ST. CLOUD — It costs twice as much to serve kids at the Boys & Girls Clubs of Central Minnesota since the COVID-19 pandemic began. 

The clubs used to spend $1,000 per youth for a year and now the price is more than $2,000 a year, according to a fact sheet from the Central Minnesota clubs.

In the pandemic, the local Boys & Girls Clubs stay busy serving twice as many meals each month, serving kids in-person, in smaller groups and offering virtual programs.

"Thank you for holding it together through all this," said Democratic U.S. Sen. Amy Klobuchar on a Wednesday tour of the Southside Boys & Girls Club in St.
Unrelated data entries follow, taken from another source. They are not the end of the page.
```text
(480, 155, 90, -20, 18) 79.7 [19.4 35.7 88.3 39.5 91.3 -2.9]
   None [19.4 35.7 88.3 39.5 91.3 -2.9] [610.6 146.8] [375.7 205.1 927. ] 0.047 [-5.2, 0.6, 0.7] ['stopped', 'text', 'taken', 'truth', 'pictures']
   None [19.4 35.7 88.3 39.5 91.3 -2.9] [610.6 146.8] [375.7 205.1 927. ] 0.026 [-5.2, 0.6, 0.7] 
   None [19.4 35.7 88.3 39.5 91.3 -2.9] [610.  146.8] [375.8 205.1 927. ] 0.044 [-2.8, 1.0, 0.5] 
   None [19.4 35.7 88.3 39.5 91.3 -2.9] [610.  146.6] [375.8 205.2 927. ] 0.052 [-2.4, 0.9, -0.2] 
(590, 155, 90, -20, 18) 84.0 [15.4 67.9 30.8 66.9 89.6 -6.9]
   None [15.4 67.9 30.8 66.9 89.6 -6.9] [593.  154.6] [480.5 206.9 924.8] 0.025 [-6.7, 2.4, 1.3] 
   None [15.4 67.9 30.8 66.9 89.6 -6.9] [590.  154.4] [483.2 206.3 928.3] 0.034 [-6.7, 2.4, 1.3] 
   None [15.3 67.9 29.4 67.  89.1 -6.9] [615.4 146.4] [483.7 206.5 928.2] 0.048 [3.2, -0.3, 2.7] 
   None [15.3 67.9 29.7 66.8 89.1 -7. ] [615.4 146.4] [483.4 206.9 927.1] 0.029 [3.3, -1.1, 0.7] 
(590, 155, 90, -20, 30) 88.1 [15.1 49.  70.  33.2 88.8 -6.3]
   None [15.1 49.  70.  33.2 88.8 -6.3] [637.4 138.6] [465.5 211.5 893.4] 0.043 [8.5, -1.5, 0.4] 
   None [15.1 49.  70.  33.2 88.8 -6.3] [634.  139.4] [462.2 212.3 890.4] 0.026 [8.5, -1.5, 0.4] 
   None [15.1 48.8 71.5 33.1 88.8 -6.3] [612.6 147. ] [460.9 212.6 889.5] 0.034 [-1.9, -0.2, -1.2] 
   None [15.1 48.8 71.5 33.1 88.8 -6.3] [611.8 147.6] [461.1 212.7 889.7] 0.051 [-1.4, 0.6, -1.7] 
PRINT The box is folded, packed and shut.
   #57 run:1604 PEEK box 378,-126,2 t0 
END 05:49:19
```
Cloud. 

Klobuchar has a bill drafted to aid non-profits like Boys & Girls Clubs and allow them to hire people who are out of work due to the pandemic. The policy is something like the Depression-era Civilian Conservation Corps, she said after the tour. It's called the Work Opportunities and Resources to Keep Nonprofit Organizations Well (WORK NOW) Act.

"We know we're going to get through this," Klobuchar said. "But in the meantime we have a lot of people with needs. So maybe we should be actually investing more in nonprofits so that they can keep their people on, and those people can help other people."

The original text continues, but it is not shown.